In a socially charged world of the multi-persona person: whose face-book profile might accent their personal ‘myth’ or story one way or tell of one very siloed professional individual Linked In one in another: their Sim city or Tour Of Duty persona another again – add in a few Farmville coins, on line shopper profiles and PIN numbers, multiple email tags and a twitter account and you’re up to 7 personas as it is. Each one ‘born’ and nurtured and raised to fulfil its immediate social need in the context of the device or channel it exists within.

So I would venture that social memory as it used to be, framed either by classical concepts like anamnesis or more recent frameworks like nationalism, versus how we have begun to frame and explore the dimensions of social memory in the last 10 years makes for a very different creature.

The next time Dancing Queen comes on – and a herd of 50 something’s, 8 year olds, 23 year olds and the ironic 41’ers charge the wedding dance floor, the old model of social memory is at work in the new world – a linear pass the parcel of collective and compounding memories, feelings, in the context of multiple pieces of data embracing occasion, company, personal fulfillment and development, fluid time and fixed geographies.

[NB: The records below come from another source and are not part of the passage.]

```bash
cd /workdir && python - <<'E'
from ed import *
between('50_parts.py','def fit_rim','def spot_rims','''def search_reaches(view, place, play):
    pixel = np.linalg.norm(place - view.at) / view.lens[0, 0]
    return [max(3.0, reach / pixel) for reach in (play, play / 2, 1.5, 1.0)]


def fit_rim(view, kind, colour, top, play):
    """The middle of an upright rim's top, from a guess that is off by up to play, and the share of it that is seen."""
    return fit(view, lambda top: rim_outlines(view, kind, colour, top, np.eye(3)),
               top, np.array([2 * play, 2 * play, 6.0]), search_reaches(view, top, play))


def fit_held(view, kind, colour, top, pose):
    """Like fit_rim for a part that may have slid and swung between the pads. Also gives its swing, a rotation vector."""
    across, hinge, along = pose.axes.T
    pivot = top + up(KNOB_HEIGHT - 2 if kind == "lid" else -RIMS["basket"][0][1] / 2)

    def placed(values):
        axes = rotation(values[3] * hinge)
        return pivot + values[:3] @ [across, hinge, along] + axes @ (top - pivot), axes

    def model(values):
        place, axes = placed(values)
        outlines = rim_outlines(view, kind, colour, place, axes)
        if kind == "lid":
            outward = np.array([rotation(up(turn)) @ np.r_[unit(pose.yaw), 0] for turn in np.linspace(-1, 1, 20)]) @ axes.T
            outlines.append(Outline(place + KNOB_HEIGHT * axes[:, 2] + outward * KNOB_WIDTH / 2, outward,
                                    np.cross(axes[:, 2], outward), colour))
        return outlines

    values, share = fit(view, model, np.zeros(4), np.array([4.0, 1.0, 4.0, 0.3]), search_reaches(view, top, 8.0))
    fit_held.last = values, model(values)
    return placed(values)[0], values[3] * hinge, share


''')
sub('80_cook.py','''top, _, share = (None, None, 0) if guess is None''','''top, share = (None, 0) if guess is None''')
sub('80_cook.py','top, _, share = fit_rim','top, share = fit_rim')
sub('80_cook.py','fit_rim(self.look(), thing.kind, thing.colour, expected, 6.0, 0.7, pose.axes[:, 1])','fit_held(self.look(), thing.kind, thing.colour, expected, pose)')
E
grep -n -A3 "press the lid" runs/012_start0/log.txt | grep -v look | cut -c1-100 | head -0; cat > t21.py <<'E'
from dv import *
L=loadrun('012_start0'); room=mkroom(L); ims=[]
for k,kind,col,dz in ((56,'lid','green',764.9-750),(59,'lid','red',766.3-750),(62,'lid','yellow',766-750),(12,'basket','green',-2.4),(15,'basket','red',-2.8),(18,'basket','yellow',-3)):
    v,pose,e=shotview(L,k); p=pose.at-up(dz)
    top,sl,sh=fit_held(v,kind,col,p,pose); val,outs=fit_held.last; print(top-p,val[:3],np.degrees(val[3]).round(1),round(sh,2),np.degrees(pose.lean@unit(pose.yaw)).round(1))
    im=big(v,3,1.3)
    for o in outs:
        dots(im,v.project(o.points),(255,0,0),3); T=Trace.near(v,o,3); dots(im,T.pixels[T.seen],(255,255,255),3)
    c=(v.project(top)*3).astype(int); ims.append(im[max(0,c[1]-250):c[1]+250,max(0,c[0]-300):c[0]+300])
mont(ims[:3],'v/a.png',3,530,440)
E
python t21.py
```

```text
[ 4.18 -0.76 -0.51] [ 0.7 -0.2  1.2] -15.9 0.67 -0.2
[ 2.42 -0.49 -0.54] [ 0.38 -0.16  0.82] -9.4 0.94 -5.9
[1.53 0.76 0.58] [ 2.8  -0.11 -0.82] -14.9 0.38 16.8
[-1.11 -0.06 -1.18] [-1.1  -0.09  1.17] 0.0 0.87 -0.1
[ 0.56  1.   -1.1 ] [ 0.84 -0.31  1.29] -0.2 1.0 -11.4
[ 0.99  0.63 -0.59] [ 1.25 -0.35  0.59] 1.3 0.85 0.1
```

The same one that amortises their elder’s wisdoms in a box, repeats parental aphosrisms and behavioural tics. Where the work ethics and behaviours of 3 hundred years ago have been passed from Tofflers First Wave to the Second to the beginning of the third with everyone using the mistakes of the past to try and reset the opportunities of the future in an evolutionary line.

But now, where ABBA, the classic concepts like anamnesis and our 21st century multi-dimensional and multi-existence models of social memory meet, playing out across our twittering Id Ego i – pads, there’s something altogether new and far more complex happening.

Social memory is fracturing at light speed into a hydra of persona channels – the social memory as embraced in the virtual world will evolve in a different manner to its real world cousins. The social memory of gamers will have both gamer specific dimensions as well as real world ones. The time machine of music and the ever referable digital filing systems of the cloud will create a fractured concept of temporal existence.

This is no different to what was before – just multiplied. Young men who went to war developed a parallel social memory to those of the families at home. Exclusive of of but not inextricable to the everyday lives they returned to. One they could reach in and out of as they needed to. The same stands for us. But we tend to be reaching into our parallel social memory not of trenches, gas, camaraderie, distress and man’s inhumanity to man – but that of hot dog and champagne restaurant reviews and download recommendations from last year and an blog archive!

And Philosophy, truncated by the new concepts of existence, the socially networked virtual landscape and the multiple life-strands technology offers us outside the old linear temporally locked life span, is being jugged, butter patted, creamed and squeezed through the piping gun to spell out something new: but what?

Money Money Money? SOS? Take A Chance? Dum Dum Diddle? 0r Bang-A-Boomerang?